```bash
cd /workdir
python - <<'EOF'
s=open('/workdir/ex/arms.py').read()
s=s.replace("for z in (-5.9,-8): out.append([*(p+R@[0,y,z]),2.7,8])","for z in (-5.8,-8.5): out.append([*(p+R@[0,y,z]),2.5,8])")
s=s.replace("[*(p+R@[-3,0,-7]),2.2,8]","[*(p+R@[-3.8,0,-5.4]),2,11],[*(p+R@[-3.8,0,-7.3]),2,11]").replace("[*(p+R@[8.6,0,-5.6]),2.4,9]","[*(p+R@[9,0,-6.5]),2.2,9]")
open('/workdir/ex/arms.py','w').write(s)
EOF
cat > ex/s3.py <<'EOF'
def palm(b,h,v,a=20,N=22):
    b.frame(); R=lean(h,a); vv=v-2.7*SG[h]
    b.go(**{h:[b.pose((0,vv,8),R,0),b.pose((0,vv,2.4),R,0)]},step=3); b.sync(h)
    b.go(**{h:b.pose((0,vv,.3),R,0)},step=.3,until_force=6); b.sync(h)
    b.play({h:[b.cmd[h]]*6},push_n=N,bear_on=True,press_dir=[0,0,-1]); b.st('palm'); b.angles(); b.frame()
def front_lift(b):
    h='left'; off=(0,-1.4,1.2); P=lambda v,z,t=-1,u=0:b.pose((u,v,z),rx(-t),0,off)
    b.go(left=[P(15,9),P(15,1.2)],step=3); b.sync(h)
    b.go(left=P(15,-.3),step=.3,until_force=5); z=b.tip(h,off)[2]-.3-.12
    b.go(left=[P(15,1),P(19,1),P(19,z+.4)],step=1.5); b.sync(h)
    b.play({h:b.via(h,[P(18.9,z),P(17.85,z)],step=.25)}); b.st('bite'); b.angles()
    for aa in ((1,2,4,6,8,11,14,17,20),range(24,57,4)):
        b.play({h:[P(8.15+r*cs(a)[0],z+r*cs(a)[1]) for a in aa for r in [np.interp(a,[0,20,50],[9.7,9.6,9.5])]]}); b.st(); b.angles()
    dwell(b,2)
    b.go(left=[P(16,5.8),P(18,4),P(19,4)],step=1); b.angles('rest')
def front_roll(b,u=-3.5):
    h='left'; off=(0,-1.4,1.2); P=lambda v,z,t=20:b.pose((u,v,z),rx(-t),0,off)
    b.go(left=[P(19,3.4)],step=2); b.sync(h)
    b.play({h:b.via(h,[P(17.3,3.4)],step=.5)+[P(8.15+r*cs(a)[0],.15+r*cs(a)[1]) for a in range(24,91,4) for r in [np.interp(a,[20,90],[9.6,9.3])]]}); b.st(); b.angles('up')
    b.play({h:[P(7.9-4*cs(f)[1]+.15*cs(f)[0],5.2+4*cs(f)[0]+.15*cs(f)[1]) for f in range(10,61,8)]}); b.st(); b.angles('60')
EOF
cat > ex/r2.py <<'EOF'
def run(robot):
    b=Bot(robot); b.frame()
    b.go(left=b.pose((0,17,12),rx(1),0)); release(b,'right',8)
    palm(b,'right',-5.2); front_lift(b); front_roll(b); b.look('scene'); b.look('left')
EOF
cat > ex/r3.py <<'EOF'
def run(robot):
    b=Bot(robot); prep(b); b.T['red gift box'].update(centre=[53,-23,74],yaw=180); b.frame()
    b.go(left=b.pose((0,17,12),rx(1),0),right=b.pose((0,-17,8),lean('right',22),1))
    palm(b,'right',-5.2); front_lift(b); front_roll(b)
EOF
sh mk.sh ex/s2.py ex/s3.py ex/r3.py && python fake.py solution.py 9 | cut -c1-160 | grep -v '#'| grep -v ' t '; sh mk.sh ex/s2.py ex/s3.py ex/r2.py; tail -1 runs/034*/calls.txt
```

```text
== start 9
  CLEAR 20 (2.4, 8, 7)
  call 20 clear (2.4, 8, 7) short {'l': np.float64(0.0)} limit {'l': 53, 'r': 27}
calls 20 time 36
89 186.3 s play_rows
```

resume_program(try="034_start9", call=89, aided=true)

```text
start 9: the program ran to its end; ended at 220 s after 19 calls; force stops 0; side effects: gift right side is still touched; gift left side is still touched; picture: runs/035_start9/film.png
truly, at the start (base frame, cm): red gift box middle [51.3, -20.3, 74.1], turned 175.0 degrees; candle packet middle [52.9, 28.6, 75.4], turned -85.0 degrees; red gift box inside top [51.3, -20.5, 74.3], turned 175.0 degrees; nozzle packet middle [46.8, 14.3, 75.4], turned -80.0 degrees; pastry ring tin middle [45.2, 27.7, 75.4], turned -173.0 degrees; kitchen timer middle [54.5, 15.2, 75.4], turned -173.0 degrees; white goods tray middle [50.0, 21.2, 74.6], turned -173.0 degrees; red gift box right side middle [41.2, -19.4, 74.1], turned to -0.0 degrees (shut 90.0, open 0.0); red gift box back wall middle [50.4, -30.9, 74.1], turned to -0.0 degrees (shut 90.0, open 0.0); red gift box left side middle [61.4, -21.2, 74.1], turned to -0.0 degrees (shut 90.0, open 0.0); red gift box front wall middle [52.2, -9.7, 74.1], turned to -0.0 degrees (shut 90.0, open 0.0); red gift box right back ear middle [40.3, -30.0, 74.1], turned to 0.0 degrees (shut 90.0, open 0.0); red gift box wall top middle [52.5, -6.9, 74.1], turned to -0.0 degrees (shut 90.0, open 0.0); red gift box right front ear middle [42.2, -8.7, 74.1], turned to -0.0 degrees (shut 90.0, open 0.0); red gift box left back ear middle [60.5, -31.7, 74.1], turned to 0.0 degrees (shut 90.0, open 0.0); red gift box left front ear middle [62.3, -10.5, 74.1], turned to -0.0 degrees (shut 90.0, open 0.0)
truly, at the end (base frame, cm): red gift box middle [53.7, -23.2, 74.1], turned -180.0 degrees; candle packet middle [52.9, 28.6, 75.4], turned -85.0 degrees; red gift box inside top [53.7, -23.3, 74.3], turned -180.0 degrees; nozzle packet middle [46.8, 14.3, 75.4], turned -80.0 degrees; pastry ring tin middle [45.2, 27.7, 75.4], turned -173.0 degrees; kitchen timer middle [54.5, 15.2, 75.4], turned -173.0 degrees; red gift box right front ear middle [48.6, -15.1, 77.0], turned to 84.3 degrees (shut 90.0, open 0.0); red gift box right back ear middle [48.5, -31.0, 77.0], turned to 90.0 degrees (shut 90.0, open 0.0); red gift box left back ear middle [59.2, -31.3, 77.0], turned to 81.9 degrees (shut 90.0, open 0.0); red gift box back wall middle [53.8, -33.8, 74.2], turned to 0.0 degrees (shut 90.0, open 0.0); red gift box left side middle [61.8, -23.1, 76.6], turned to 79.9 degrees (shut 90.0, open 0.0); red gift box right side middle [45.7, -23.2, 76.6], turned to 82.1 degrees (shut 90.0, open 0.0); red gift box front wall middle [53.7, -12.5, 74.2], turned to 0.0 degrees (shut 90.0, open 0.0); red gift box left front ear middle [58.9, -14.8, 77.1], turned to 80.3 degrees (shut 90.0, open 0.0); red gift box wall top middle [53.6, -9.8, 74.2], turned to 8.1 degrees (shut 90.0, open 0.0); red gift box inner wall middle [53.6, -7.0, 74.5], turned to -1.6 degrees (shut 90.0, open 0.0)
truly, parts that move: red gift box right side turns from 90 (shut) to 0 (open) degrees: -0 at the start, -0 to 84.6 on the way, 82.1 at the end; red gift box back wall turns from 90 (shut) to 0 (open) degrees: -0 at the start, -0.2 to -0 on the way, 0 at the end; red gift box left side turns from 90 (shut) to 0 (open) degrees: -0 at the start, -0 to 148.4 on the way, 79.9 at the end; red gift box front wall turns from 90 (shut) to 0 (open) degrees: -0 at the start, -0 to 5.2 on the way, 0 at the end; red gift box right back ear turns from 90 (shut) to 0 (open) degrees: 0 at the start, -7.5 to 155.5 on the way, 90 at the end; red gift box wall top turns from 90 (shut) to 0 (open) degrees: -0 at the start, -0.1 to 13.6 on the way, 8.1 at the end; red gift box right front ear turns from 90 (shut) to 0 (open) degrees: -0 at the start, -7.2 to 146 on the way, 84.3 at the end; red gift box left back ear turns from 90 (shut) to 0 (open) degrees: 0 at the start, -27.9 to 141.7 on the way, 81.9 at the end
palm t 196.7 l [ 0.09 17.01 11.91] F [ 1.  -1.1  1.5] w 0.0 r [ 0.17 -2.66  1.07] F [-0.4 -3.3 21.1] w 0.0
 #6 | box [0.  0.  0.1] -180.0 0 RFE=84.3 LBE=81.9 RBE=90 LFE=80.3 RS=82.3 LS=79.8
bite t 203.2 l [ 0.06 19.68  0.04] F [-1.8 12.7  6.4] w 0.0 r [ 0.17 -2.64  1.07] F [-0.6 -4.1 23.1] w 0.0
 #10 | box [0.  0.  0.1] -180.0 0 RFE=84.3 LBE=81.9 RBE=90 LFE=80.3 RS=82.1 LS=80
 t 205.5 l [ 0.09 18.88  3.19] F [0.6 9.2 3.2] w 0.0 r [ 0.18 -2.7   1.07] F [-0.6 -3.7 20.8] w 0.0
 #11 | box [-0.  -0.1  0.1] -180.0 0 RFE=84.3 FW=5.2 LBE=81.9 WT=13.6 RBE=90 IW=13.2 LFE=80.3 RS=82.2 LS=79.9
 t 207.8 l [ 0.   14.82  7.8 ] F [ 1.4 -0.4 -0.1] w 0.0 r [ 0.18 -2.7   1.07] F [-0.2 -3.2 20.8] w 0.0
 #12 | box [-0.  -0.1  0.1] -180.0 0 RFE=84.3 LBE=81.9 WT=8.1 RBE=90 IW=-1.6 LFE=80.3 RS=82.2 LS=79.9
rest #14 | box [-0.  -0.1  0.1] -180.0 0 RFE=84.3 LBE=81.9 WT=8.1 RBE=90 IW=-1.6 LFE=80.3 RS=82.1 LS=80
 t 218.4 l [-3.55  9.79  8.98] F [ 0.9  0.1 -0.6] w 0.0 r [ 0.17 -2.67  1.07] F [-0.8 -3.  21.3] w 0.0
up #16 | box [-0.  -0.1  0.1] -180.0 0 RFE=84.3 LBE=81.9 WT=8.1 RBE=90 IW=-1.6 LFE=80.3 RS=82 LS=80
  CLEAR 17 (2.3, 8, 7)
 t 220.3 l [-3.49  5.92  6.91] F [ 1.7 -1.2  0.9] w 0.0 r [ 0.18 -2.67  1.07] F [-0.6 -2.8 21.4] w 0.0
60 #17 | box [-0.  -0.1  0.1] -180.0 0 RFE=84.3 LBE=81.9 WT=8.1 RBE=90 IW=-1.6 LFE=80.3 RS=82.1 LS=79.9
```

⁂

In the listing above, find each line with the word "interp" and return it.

        b.play({h:[P(8.15+r*cs(a)[0],z+r*cs(a)[1]) for a in aa for r in [np.interp(a,[0,20,50],[9.7,9.6,9.5])]]}); b.st(); b.angles()
    b.play({h:b.via(h,[P(17.3,3.4)],step=.5)+[P(8.15+r*cs(a)[0],.15+r*cs(a)[1]) for a in range(24,91,4) for r in [np.interp(a,[20,90],[9.6,9.3])]]}); b.st(); b.angles('up')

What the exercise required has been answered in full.